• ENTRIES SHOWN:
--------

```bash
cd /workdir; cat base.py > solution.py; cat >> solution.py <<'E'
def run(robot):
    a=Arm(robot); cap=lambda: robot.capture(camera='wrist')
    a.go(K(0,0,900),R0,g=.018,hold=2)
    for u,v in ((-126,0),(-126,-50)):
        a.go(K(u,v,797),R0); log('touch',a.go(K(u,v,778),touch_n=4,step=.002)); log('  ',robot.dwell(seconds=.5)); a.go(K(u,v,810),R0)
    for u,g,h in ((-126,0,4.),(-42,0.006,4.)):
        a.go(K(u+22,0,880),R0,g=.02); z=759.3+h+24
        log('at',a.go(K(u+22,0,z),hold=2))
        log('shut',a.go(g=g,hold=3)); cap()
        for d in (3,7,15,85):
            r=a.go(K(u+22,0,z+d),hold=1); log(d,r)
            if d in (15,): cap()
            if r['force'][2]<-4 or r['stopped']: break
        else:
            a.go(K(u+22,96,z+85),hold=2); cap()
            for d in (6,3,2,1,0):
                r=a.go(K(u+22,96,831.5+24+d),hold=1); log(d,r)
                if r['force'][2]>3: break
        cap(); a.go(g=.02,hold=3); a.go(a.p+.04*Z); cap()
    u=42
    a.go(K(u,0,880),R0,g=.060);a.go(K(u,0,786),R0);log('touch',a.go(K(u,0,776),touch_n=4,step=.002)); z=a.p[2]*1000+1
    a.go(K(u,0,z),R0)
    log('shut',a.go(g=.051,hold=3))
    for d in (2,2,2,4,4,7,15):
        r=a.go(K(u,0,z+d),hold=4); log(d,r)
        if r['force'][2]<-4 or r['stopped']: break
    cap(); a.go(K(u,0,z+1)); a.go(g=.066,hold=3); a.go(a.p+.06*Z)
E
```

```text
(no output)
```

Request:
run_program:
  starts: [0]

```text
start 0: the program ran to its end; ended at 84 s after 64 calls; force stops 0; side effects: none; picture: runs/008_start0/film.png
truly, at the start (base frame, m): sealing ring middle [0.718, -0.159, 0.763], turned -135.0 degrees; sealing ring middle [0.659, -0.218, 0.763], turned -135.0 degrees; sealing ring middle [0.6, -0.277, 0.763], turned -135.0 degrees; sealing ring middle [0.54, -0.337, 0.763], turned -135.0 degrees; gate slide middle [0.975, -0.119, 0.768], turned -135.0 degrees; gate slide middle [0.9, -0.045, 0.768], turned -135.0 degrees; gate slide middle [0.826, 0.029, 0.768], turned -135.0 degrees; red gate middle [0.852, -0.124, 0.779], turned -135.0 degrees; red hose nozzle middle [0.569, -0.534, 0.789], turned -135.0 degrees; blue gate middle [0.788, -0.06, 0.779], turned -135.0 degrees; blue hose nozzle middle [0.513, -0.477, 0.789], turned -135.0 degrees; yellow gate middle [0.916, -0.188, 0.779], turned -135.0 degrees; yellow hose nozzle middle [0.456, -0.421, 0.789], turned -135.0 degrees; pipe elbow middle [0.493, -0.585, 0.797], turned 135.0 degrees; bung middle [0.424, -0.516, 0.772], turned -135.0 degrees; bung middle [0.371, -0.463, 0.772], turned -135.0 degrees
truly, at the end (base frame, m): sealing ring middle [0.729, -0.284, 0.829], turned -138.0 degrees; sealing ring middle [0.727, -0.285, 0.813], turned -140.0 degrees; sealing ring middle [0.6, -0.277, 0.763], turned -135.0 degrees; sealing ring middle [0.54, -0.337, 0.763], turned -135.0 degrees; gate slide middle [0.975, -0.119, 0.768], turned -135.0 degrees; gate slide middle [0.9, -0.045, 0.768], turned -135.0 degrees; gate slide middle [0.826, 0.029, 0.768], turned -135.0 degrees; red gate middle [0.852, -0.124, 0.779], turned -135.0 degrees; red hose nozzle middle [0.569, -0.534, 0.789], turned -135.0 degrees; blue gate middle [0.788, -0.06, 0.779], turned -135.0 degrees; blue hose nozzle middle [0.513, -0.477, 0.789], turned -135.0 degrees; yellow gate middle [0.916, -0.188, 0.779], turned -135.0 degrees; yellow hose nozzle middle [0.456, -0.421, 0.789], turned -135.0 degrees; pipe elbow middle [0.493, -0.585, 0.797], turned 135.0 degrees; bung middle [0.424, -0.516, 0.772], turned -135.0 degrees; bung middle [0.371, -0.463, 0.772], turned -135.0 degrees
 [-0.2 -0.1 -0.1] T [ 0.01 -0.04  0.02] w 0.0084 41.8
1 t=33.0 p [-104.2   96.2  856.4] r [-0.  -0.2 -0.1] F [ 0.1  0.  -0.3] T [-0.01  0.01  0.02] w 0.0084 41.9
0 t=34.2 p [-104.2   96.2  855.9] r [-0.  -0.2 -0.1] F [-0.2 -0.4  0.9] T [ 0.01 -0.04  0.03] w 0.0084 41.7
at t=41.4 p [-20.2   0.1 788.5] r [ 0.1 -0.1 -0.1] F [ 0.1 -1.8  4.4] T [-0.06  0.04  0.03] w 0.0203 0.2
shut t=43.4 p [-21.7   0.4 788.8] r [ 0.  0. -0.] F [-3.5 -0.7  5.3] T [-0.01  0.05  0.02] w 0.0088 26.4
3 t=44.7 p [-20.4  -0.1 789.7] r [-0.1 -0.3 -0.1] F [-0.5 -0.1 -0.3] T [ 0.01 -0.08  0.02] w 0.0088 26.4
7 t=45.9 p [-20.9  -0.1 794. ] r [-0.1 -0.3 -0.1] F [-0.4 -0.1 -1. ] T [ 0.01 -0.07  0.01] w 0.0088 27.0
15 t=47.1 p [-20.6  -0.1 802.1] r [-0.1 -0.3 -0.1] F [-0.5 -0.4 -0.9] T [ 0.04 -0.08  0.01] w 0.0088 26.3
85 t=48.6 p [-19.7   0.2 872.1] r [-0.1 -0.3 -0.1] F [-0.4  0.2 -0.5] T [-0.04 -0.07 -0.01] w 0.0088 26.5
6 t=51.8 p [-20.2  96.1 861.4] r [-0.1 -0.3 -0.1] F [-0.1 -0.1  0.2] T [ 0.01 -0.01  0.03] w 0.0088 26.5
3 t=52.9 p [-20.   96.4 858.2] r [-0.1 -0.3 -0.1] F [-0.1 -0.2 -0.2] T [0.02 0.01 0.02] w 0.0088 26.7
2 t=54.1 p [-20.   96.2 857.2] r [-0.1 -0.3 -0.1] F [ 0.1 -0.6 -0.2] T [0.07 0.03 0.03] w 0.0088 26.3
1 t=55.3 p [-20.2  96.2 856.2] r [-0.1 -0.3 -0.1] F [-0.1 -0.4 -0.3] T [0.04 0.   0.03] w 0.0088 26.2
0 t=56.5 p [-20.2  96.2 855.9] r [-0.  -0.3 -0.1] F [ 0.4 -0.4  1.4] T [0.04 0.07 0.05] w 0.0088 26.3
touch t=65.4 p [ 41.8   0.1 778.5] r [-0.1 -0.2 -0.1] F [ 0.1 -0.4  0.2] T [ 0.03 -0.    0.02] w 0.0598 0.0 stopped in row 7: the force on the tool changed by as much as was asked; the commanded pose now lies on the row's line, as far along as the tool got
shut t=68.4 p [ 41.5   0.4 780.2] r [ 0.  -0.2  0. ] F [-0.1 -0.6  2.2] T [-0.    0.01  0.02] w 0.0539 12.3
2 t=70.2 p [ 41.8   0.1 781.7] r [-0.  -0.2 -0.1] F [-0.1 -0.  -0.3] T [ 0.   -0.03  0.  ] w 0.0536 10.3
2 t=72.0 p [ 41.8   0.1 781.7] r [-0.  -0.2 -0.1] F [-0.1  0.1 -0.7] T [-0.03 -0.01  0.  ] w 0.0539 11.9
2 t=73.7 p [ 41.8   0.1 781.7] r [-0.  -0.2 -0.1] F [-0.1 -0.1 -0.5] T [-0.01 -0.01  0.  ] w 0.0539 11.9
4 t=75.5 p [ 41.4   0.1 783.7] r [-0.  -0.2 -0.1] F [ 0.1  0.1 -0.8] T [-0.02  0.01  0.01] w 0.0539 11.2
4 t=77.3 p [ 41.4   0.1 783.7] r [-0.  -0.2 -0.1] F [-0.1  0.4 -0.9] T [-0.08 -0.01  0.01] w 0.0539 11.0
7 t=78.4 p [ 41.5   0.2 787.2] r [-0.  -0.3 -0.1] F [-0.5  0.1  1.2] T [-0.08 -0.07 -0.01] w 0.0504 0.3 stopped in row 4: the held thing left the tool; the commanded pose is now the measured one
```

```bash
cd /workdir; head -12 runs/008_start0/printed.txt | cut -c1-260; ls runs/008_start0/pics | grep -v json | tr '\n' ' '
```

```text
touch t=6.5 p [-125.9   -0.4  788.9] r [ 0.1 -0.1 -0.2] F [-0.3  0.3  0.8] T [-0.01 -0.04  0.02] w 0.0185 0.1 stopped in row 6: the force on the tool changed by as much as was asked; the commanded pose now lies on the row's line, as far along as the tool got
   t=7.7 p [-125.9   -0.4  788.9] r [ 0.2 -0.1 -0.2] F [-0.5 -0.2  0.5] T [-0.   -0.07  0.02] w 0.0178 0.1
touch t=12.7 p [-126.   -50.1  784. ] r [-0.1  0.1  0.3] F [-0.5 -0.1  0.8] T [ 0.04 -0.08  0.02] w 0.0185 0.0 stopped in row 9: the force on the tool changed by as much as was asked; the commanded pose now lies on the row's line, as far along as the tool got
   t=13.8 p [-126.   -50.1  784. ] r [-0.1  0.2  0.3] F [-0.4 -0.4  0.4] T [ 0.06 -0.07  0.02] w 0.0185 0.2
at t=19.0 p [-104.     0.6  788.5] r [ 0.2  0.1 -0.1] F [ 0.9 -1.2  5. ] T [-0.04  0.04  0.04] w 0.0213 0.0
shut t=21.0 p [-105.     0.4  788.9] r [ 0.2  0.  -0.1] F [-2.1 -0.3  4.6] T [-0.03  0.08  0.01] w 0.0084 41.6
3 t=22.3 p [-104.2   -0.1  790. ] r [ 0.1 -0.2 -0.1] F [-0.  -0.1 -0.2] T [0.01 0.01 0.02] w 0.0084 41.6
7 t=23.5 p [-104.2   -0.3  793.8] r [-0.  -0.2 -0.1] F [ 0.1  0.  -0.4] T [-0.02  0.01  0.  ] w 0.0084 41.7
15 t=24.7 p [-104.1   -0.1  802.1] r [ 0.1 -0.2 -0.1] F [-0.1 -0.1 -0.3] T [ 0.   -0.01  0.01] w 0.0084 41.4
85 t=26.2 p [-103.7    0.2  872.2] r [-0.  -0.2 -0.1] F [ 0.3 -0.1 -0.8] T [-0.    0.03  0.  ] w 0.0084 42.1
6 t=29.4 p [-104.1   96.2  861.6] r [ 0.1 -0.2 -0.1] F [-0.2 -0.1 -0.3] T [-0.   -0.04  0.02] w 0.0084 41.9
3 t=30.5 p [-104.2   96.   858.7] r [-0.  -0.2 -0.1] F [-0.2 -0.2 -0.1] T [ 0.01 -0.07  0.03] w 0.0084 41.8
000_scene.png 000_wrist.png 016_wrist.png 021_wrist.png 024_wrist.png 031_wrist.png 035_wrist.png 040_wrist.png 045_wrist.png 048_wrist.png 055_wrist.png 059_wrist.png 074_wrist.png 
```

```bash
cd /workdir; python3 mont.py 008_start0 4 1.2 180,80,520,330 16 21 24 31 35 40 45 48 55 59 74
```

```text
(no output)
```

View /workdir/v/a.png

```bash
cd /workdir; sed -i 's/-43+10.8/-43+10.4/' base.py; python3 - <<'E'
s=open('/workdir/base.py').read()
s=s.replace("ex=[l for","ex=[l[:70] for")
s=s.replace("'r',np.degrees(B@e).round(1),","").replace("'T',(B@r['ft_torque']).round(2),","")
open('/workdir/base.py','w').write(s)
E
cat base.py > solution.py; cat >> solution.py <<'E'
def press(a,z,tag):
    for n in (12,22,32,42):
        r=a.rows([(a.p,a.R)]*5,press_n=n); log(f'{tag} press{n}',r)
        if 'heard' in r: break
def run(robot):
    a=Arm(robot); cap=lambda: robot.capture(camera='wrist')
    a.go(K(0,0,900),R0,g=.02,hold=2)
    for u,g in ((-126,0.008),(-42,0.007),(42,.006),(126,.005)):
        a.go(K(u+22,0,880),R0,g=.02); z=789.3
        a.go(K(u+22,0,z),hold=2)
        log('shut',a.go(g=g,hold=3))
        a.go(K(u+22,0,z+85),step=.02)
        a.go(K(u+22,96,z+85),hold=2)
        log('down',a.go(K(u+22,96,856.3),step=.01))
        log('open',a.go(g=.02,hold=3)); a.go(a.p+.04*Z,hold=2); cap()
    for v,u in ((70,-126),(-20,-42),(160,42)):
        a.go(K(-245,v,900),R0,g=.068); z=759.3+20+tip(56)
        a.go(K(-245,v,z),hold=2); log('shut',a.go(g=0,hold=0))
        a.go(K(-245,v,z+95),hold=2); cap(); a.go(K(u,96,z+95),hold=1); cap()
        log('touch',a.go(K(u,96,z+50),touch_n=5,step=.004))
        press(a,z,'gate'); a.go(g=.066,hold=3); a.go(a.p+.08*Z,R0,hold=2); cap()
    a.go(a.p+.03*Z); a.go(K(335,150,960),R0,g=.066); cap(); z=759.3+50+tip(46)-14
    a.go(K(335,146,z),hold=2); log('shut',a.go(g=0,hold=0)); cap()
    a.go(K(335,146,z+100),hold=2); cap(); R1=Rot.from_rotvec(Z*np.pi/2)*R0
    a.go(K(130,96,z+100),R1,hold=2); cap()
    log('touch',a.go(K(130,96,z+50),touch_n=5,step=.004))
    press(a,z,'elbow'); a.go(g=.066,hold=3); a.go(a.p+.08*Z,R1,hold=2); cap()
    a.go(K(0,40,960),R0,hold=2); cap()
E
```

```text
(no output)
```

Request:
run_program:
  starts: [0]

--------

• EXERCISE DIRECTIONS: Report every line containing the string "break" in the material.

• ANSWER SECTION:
            if r['force'][2]<-4 or r['stopped']: break
                if r['force'][2]>3: break
        if r['force'][2]<-4 or r['stopped']: break
        if 'heard' in r: break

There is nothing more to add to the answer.